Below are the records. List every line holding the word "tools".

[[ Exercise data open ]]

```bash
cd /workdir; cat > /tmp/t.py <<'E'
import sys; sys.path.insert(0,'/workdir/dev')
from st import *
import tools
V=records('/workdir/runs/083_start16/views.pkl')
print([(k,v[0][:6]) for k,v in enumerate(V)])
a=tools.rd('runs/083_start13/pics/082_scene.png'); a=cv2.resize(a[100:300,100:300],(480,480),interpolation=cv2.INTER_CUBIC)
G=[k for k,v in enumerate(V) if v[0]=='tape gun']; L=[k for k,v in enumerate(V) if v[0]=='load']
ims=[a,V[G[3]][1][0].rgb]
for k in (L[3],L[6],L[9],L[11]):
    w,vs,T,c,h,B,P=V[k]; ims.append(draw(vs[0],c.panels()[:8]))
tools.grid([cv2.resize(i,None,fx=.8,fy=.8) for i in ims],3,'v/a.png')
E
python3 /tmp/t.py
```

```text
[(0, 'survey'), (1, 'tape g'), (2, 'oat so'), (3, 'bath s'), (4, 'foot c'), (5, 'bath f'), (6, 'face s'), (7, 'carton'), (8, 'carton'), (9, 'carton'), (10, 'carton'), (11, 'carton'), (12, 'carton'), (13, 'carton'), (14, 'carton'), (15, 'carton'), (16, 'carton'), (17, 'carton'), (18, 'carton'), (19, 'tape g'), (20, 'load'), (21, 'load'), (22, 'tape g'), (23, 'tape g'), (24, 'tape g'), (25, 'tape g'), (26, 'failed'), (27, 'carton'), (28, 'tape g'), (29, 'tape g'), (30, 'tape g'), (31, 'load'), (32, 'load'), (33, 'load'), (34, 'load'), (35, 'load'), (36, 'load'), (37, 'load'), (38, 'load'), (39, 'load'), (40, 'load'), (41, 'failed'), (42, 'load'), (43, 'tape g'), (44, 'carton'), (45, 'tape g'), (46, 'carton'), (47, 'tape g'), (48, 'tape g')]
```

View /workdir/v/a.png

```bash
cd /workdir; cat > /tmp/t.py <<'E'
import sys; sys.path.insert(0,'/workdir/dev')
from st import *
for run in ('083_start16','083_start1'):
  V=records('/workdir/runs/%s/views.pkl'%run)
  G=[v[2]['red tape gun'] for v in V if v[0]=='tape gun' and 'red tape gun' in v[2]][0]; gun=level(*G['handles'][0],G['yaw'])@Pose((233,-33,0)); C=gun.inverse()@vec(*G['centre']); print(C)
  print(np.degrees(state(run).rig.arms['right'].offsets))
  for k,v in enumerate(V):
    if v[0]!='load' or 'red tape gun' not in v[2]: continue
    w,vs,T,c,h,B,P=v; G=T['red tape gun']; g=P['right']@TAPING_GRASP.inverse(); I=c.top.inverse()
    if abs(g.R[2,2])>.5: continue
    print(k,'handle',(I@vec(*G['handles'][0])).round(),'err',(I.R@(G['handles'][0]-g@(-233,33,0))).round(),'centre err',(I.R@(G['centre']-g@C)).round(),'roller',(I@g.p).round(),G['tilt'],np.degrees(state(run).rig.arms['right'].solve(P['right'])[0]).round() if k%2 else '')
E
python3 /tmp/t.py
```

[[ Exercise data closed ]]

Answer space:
import tools
a=tools.rd('runs/083_start13/pics/082_scene.png'); a=cv2.resize(a[100:300,100:300],(480,480),interpolation=cv2.INTER_CUBIC)
tools.grid([cv2.resize(i,None,fx=.8,fy=.8) for i in ims],3,'v/a.png')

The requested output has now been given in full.